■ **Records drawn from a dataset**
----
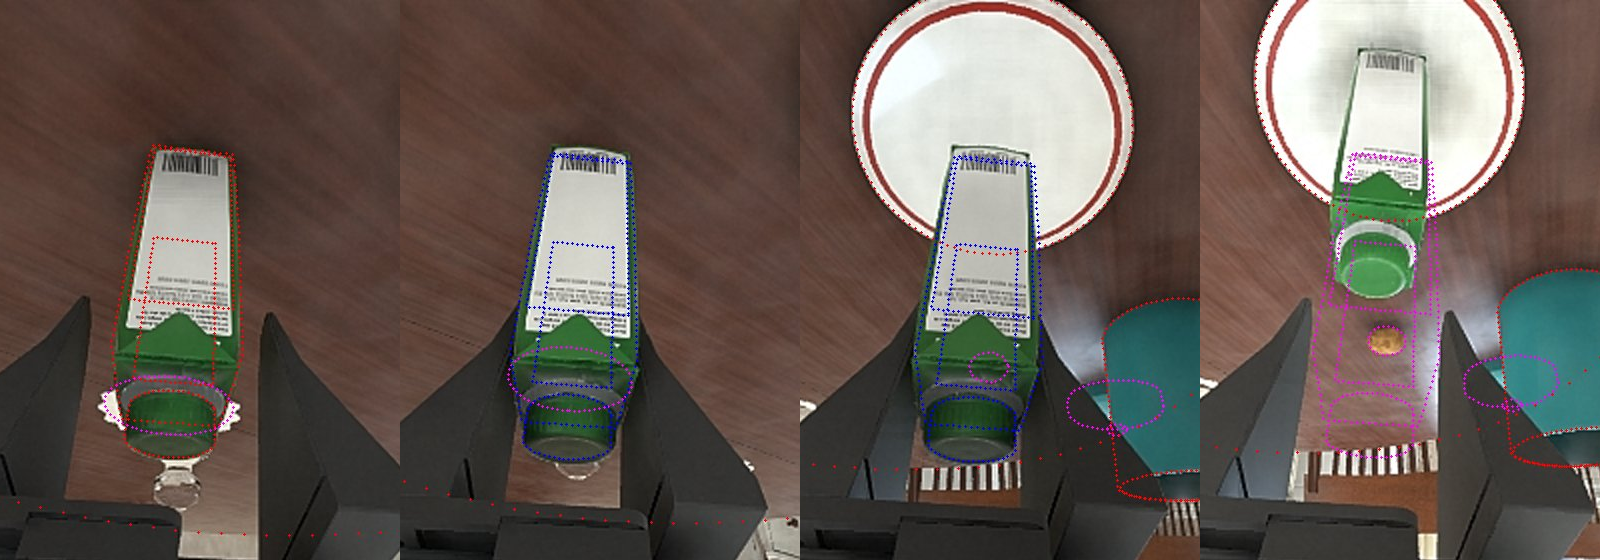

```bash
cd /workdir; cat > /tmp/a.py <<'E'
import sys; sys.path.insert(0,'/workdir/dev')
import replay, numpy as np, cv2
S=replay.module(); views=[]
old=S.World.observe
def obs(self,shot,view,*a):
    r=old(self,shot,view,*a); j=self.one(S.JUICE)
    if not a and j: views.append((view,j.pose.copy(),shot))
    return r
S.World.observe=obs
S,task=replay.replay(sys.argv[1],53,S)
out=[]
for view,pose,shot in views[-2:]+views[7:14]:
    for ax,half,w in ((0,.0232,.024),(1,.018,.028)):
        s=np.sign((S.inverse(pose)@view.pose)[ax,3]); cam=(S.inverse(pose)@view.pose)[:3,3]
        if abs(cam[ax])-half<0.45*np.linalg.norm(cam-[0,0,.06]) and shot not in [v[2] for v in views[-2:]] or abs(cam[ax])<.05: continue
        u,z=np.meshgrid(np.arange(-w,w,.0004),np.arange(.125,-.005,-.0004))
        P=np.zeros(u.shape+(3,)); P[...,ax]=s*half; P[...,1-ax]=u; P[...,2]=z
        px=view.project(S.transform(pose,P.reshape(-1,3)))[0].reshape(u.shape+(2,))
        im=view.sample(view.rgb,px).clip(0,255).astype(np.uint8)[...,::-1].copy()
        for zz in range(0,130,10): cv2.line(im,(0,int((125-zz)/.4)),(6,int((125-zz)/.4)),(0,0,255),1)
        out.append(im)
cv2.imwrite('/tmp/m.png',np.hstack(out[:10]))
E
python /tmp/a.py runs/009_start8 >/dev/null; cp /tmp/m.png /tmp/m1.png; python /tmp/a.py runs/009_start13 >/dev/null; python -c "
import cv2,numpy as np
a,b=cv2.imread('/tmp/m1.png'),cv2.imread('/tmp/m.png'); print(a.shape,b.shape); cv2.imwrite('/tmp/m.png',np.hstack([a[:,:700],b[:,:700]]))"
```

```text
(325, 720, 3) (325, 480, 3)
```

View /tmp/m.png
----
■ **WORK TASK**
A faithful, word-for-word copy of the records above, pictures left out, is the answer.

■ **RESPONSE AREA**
```bash
cd /workdir; cat > /tmp/a.py <<'E'
import sys; sys.path.insert(0,'/workdir/dev')
import replay, numpy as np, cv2
S=replay.module(); views=[]
old=S.World.observe
def obs(self,shot,view,*a):
    r=old(self,shot,view,*a); j=self.one(S.JUICE)
    if not a and j: views.append((view,j.pose.copy(),shot))
    return r
S.World.observe=obs
S,task=replay.replay(sys.argv[1],53,S)
out=[]
for view,pose,shot in views[-2:]+views[7:14]:
    for ax,half,w in ((0,.0232,.024),(1,.018,.028)):
        s=np.sign((S.inverse(pose)@view.pose)[ax,3]); cam=(S.inverse(pose)@view.pose)[:3,3]
        if abs(cam[ax])-half<0.45*np.linalg.norm(cam-[0,0,.06]) and shot not in [v[2] for v in views[-2:]] or abs(cam[ax])<.05: continue
        u,z=np.meshgrid(np.arange(-w,w,.0004),np.arange(.125,-.005,-.0004))
        P=np.zeros(u.shape+(3,)); P[...,ax]=s*half; P[...,1-ax]=u; P[...,2]=z
        px=view.project(S.transform(pose,P.reshape(-1,3)))[0].reshape(u.shape+(2,))
        im=view.sample(view.rgb,px).clip(0,255).astype(np.uint8)[...,::-1].copy()
        for zz in range(0,130,10): cv2.line(im,(0,int((125-zz)/.4)),(6,int((125-zz)/.4)),(0,0,255),1)
        out.append(im)
cv2.imwrite('/tmp/m.png',np.hstack(out[:10]))
E
python /tmp/a.py runs/009_start8 >/dev/null; cp /tmp/m.png /tmp/m1.png; python /tmp/a.py runs/009_start13 >/dev/null; python -c "
import cv2,numpy as np
a,b=cv2.imread('/tmp/m1.png'),cv2.imread('/tmp/m.png'); print(a.shape,b.shape); cv2.imwrite('/tmp/m.png',np.hstack([a[:,:700],b[:,:700]]))"
```

```text
(325, 720, 3) (325, 480, 3)
```

View /tmp/m.png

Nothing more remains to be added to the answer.